Have you tried an approach where you

1) Uninstall the driver, verify it's completely gone/

2) Install a tool that shows all differences in the registry, file system, etc. (TrackWinstall, Systracer, or similar).

3) Create a system restore point, then Run the "before" scan.

4) Manually install the driver, in the way that you said made it work, run "after" scan with the tool from #2.

5) Go back to the restore point, and run the automatic installer

6) Run the tool again to see differences.

7) Compare the two and see what happened differently in the manual install.

As for finding the type of expertise you're looking for, one option would be to go troll around LinkedIn. Searching for ""windows driver developer" yielded some promising results for me. Of course, then you need to get them interested in helping.
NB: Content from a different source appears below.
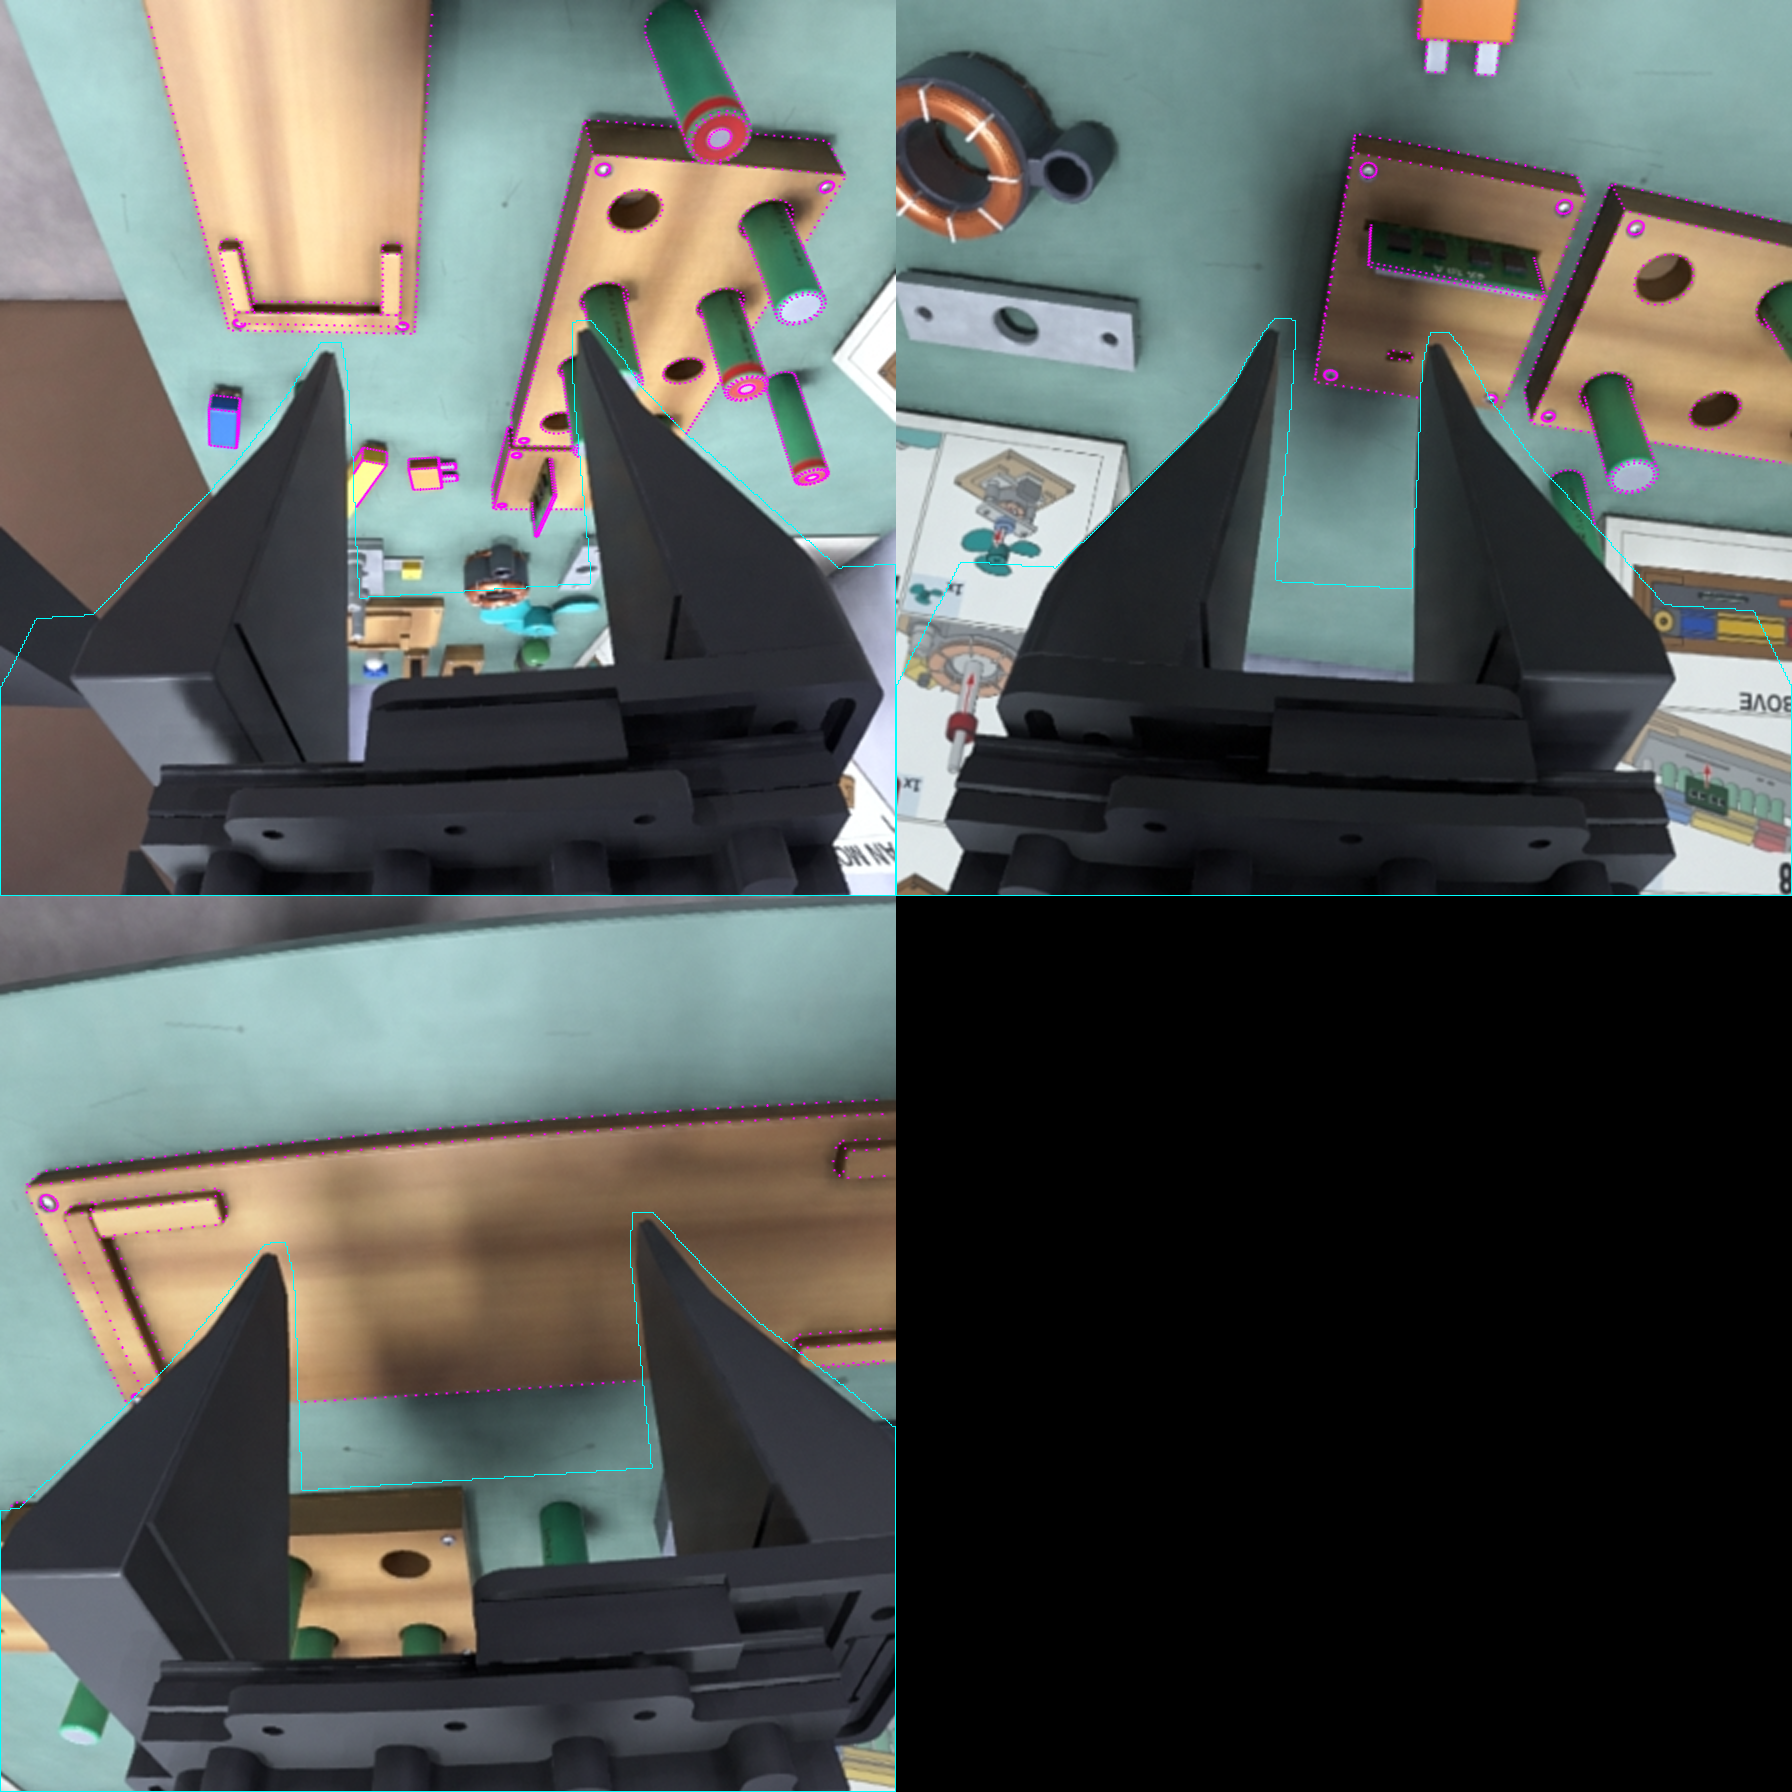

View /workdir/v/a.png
Thanks for the detailed response. I hadn't thought of using LinkedIn as a place to recruit developers, but I'll certainly keep it in mind. Appreciate your debugging advice. My developers ended up finally getting it fixed this morning after days of painful trial and error testing. Turned out that the big brand driver we'd used in our template off of actually had the bug in it, we swapped to basing ours off a different brand's and suddenly it all started working.
 
Well now all the driver developers come out of the woodwork. Apparently our mistake was assuming an official published Google driver would be bug free. I don't know how you guys handle it, this was 3 days of solid torture. Especially since my developers all love to do their testing remotely on my machines rather than their own, in fact, maybe that's the part I should have made a thread about.
 
My buddy is working for Intel as a driver dev. If still relevant, drop me PM and i'll ask him if he might help.